Les traits spécifiques des troubles dépressifs sont à la fois psychiques et physiques. Ils atteignent leur maximum d'intensité en fin de nuit ou en début de journée. Au plan psychique, le sujet est d'humeur triste avec perte des motivations, d'intérêt ou de plaisir pour presque toutes les activités, insomnie ou hypersomnie, fatigue, autodépréciation, difficulté à penser et à se concentrer, peur de l'avenir, anxiété intense. La souffrance morale peut l'amener à envisager le suicide, d'autant plus que la sensation d'écoulement du temps semble anormalement ralentie. Les dépressifs ont en commun un sentiment inconscient de « perte d'objet » qui les amène à retourner contre eux-mêmes les reproches et l'agressivité destinés normalement à l'objet perdu, ce qui leur donne un fort sentiment de culpabilité et d'impuissance. Au plan physique, le dépressif souffre de troubles de l'appétit (avec perte ou gain de poids significatif), de désordres digestifs, de céphalées, de palpitations, de fatigabilité, d'insomnie et d'altération de la libido. On note aussi parfois l'abus d'alcool, de medicaments ou de toxiques dans le but de soulager les symptômes.

   Il existe de multiples formes de dépression, allant d'un sentiment de tristesse jusqu'à la dépression majeure avec idées délirantes nommée « mélancolie ». C'est avec le médecin que le type de dépression sera défini et que le traitement adapté pourra être proposé. La « déprime » est un sentiment de malaise qui rend compte d'une tristesse passagère et pas toujours d'un état dépressif.

— Reconnaître une dépression. Il est très délicat d'en identifier les premiers signes, souvent confondus avec ceux d'un banal passage à vide, baisse de forme qui disparaît d'elle-même en quelques jours. La dépression s'annonce par une modification globale, mais le plus souvent insidieuse, du comportement. Au début, le déprimé devient anxieux, réagit de manière inhabituelle à des contrariétés banales ; il est sujet à de brefs accès de colère, de joie ou de pleurs. Il a des difficultés pour trouver le sommeil puis se réveille en pleine nuit, généralement entre minuit et 2 heures du matin ; (chez certains, le sommeil est « haché » de rêves angoissants ou de réveils multiples). Enfin, il grossit ou maigrit involontairement. Il se désintéresse de son entourage familial, amical ou professionnel. Souvent, c'est seulement après plusieurs mois d'évolution, alors que le malade est en véritable situation de détresse morale, que l'entourage prend conscience de la gravité de son état. Cette « dépression confirmée » rassemble 4 types de troubles, toujours présents mais avec une intensité variable d'un malade à l'autre.

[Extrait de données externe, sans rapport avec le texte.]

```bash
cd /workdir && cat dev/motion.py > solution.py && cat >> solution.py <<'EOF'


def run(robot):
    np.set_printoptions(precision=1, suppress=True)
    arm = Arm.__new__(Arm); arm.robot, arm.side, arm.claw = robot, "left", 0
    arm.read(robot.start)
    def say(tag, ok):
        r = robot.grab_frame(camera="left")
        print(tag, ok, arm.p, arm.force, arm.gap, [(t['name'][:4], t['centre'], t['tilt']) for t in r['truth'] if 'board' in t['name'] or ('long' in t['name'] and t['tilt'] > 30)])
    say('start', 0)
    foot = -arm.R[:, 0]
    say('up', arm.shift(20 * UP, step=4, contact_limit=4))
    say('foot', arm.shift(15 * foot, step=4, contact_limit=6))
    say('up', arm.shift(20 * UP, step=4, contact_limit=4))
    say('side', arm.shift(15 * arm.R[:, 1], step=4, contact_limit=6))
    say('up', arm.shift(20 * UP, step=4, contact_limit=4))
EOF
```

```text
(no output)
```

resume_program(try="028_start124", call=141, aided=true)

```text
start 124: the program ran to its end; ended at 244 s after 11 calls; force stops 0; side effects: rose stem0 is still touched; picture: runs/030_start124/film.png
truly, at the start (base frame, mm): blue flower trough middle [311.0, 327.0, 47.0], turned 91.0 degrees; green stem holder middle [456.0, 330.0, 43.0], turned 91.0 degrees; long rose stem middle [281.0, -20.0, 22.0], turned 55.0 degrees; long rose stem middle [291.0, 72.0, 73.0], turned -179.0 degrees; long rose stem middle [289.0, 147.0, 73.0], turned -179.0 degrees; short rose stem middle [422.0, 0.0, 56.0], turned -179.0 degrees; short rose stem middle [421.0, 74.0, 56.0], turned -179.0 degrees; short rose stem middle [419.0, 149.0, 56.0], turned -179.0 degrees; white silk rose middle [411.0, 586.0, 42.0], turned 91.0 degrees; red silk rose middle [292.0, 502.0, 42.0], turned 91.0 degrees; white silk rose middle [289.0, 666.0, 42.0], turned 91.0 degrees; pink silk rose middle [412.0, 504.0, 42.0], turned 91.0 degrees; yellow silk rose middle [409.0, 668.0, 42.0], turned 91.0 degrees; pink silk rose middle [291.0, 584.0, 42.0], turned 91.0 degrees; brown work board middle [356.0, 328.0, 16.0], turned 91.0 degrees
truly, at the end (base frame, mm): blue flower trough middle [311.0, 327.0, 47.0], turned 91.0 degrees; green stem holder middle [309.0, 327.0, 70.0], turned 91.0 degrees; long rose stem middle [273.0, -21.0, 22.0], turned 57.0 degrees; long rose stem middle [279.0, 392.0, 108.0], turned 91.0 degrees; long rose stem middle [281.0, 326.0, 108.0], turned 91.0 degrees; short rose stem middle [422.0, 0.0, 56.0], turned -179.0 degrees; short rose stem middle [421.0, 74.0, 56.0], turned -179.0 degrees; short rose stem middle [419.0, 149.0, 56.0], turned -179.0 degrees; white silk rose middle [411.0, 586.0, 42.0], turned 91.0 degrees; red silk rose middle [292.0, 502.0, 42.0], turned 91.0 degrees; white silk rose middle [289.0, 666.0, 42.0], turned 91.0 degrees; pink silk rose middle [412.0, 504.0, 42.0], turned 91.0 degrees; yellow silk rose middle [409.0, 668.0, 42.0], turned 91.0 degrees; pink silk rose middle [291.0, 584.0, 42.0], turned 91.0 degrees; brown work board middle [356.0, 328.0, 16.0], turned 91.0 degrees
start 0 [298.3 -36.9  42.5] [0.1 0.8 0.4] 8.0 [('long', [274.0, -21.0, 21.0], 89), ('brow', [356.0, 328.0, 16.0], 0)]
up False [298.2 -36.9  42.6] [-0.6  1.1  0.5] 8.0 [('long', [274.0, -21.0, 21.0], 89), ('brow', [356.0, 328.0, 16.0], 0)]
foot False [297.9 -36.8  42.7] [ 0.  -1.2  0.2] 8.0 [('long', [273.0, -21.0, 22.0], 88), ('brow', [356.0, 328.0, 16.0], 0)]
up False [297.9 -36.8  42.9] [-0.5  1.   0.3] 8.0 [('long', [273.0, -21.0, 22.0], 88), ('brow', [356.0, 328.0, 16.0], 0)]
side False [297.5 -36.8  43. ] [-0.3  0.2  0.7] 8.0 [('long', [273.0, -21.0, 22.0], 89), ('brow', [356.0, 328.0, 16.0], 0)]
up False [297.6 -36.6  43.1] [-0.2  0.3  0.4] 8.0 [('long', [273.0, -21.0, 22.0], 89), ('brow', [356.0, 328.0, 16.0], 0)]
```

— Troubles de l'humeur et ralentissement. Le déprimé souffre d'une immense tristesse permanente ; il est pessimiste et se sent dévalorisé, incapable, inutile. L'idée du suicide le taraude, comme étant la solution qui mettrait un terme à sa souffrance et libérerait son entourage. Dans bien des cas, le déprimé tente effectivement de mettre fin à ses jours ; cette tentative impose une protection immédiate et, le plus souvent, une hospitalisation. Le ralentissement des activités intervient à tous les niveaux, qu'il s'agisse du psychisme, de la motricité, du langage ou des relations. Le malade, figé, parle lentement, de façon monotone, et semble avoir perdu toute spontanéité ; lorsqu'on l'interroge, il réfléchit longuement avant de répondre. Il s'exprime lentement, ce qui met en évidence sa difficulté à se concentrer. Incapable d'agir et de prendre une décision, le déprimé retrouve un semblant d'énergie en fin de journée, qu'il met à profit, par exemple, pour réaliser de simples actes de la vie quotidienne (comme se raser), tant cela lui est difficile le matin.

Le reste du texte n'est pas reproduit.